Вера постаралась взять себя в руки и произнесла довольно строго:

— Наверное, он щадит

репутацию вашей семьи.

— Разве враньё способно защитить репутацию?

— Он это делает, как может.

— Но ведь тайное всё равно становится явным.

— Да, рано или поздно.

— Значит, моя тётя… сошла с ума?

— Видимо так. А ты её помнишь?

— Нет. Отец сказал, что она умерла, и вообще об этом говорить было не принято.

— А няня ваша ничего никогда не рассказывала?

— Няня нас покинула, когда мы выросли. Я её хорошо помню. Живём в одном городе, но даже не звоним друг другу. Отец запретил. Его решения для нас всегда были законом. Я как-то видел Валентину Дмитриевну в магазине, но сделал вид, что не узнал. Стыдно признаться, но это так. Отец грубо с ней расстался, и я думаю, ей не захочется с нами встречаться…

— Егор, муж рассказал мне… про записку Дины.

Парень посмотрел на Веру каким-то опустошённым взглядом и тихо произнёс:

— Я ношу её с собой. Пытаюсь понять.

— Сомневаешься, думаешь, что это она сделала?

— Не знаю.
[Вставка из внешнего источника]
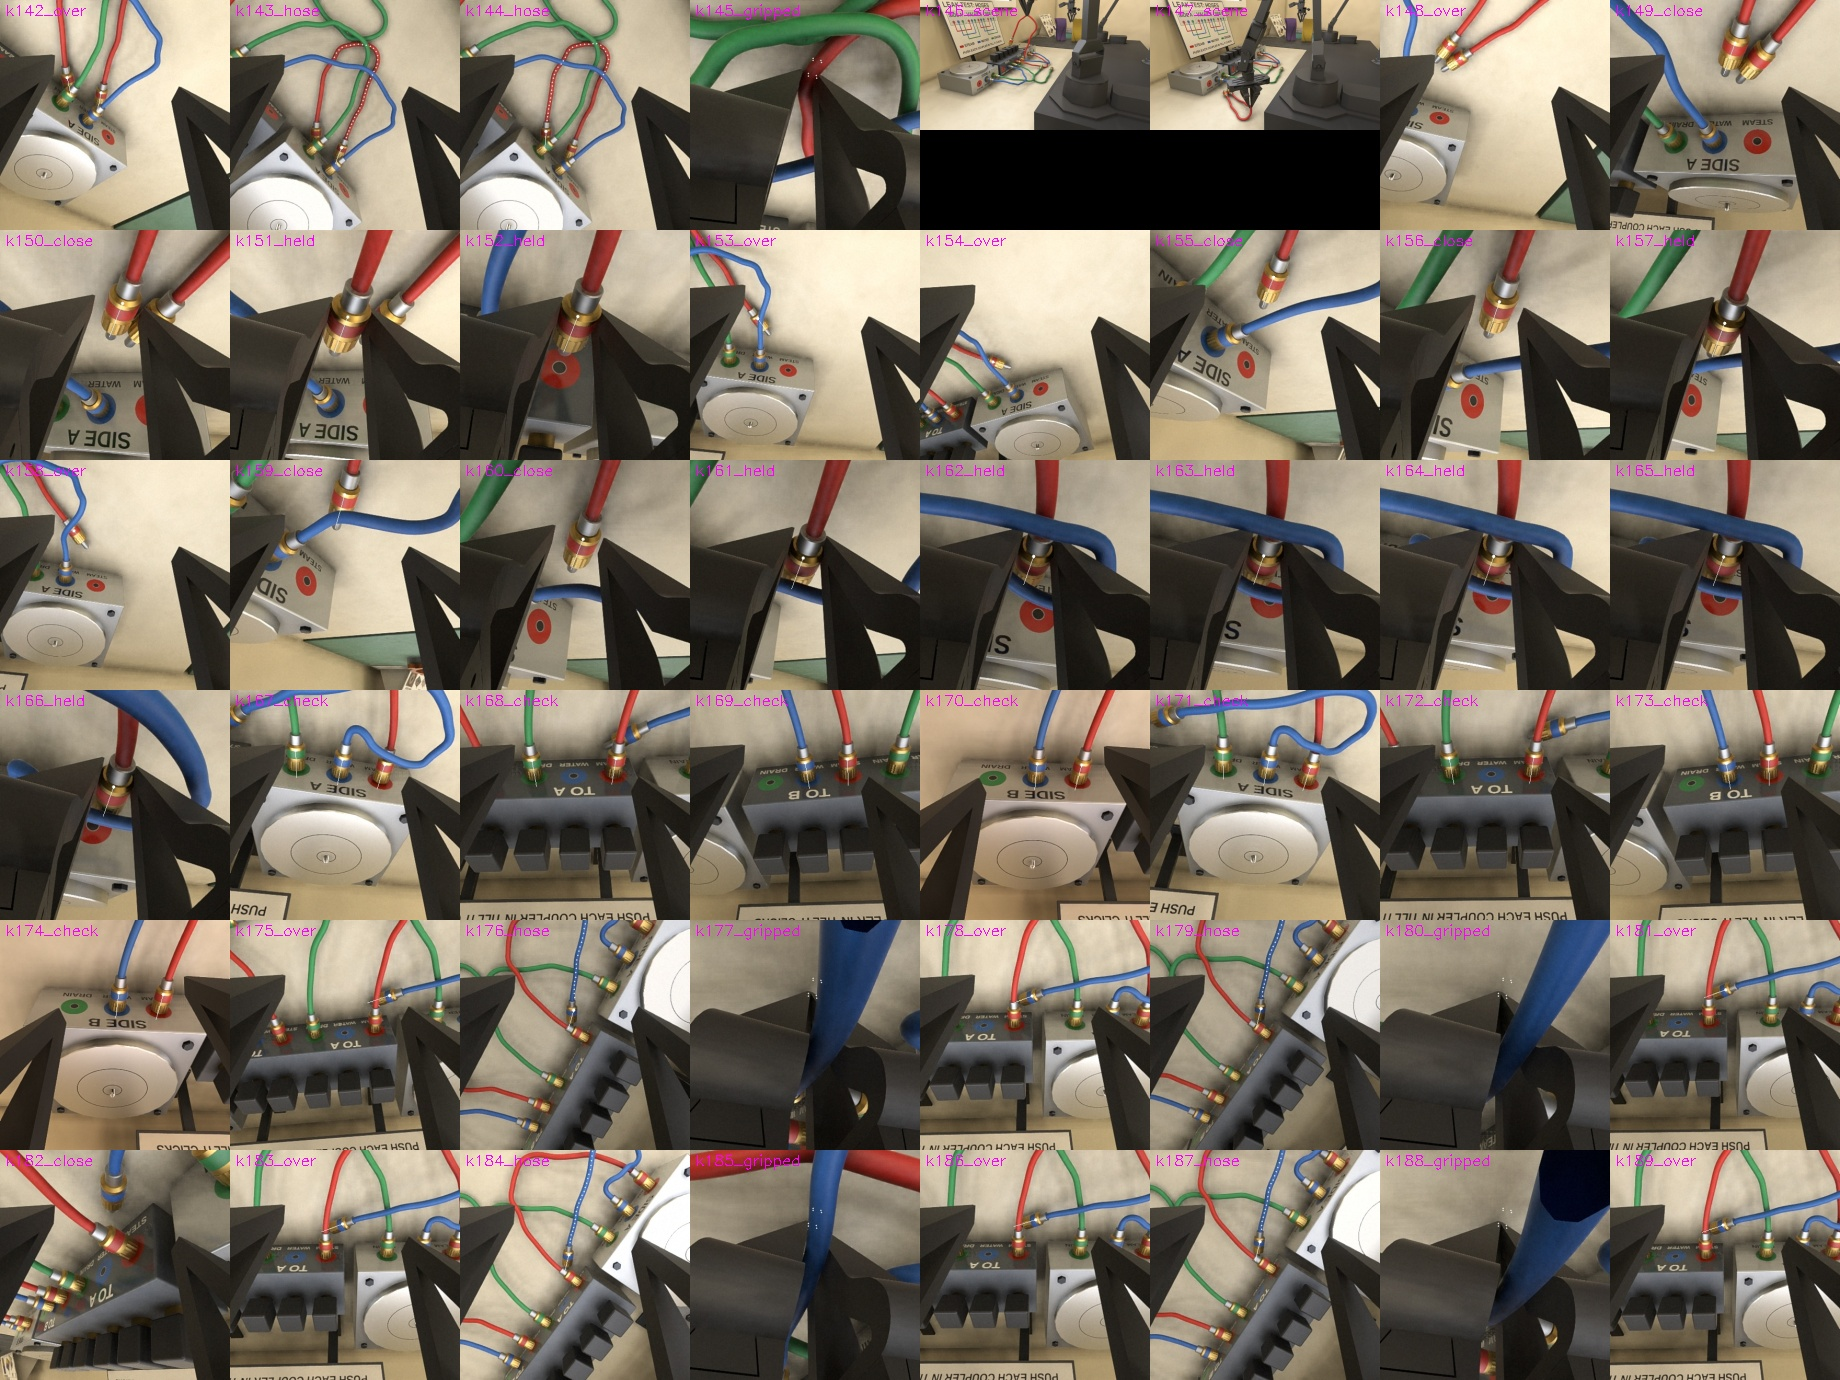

Боюсь.

— Боишься?

— Да. Боюсь… поверить в это.

Глава VIII

Испытывая душевное опустошение, Вера сидела в кресле и сквозь стекло любовалась закатом. Раскрасивший небесное полотно в жёлто-фиолетовые полосы, неизвестный художник словно подчёркивал неоднозначность земного бытия, что постепенно настроило на раздумья об иллюзорности всего сущего. Усилия отогнать нахлынувшие сомнения были тщетны: «Дина сама обратилась за помощью… А теперь я вынуждена констатировать, что именно Дина… убийца. Такая хрупкая, сентиментальная девушка. Разве такое бывает?». Вывод более чем горький.

Вера, накормив мужа, отправилась к компьютеру, лучшего способа скоротать время до сна не нашлось.

Утром сомнения не исчезли, словно ноготком кто-то стучал в запотевшее стекло хрупкого сосуда под названием сердце. В конце концов, она набрала номер телефона Пригожиной, но та категорически отказалась от встречи.

— Понимаете, я занята, да и дело, как я слышала, закрыто. Вам это зачем надо?

Журналистский интерес. Дина ко мне обратилась за помощью, а теперь выясняется, что у неё был мотив. Дело, скорее всего, возобновят. Вы Дину знали до… убийства.

— И что?

— Помогите, Наталья Николаевна.

После уговоров психолог согласилась ответить на вопросы по телефону. А у Веры они были. Изложив информацию о болезни девушки, она приготовилась записывать ответы специалиста.

— Дина ещё не скоро сможет адекватно реагировать на происходящее. Сейчас для неё детское восприятие мира — спасение. Если бы она погрузилась в свои переживания, то последствия могли быть необратимыми. — Голос Пригожиной был уверенным, не допускающим сомнений.

— А когда она придёт в себя?

— Трудно сказать. Это зависит от многих факторов.

— А могло её помешательство быть следствием преступления?

— В каком это смысле?

— Ну, если она совершила преступление, и её неокрепшая психика, грубо говоря, отказалась переварить случившееся.

— Знаете, я ждала этот вопрос. То, что вы не случайно интересуетесь этим делом, очевидно. Вы, как все журналисты, просто жаждете чего-то жареного.

— Не совсем так. Но я, верно, журналист, и мне важно знать правду.